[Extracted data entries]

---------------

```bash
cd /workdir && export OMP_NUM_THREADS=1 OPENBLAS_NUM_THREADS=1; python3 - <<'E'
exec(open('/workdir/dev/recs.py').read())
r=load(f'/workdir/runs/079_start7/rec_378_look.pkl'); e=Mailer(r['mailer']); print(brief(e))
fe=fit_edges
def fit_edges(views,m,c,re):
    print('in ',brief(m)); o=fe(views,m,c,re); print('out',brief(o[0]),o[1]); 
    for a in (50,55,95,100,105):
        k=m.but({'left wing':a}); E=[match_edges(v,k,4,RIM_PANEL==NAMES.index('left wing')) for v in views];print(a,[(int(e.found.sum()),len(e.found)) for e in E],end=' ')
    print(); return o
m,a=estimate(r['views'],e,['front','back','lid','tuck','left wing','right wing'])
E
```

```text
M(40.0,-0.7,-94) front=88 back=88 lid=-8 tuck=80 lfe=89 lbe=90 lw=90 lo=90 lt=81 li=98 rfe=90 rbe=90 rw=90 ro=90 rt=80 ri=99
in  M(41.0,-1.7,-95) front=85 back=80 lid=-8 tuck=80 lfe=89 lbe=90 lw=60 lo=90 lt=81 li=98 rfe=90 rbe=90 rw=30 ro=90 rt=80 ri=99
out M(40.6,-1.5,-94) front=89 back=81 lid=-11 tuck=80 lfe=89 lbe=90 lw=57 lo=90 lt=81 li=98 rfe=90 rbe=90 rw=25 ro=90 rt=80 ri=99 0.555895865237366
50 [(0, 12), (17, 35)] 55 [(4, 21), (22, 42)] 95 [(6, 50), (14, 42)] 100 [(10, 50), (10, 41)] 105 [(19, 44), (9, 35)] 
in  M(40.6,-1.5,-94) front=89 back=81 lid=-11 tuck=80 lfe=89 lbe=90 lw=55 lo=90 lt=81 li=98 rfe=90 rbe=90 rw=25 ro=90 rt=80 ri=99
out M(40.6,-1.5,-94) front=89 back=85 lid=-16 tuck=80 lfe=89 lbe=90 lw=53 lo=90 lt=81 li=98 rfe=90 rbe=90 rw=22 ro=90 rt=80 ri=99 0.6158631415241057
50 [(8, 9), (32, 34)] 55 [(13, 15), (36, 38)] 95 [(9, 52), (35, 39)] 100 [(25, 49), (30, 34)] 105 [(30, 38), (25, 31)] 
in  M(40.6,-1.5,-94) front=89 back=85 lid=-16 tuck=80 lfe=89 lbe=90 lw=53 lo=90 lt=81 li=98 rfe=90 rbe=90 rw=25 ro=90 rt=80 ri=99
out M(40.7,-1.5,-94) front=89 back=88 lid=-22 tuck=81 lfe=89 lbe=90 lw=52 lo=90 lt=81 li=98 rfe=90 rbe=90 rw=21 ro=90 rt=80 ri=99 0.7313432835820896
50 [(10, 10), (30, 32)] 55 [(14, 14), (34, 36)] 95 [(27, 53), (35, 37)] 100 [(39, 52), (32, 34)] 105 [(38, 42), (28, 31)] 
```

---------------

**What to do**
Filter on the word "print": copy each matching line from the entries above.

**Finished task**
r=load(f'/workdir/runs/079_start7/rec_378_look.pkl'); e=Mailer(r['mailer']); print(brief(e))
    print('in ',brief(m)); o=fe(views,m,c,re); print('out',brief(o[0]),o[1]); 
        k=m.but({'left wing':a}); E=[match_edges(v,k,4,RIM_PANEL==NAMES.index('left wing')) for v in views];print(a,[(int(e.found.sum()),len(e.found)) for e in E],end=' ')
    print(); return o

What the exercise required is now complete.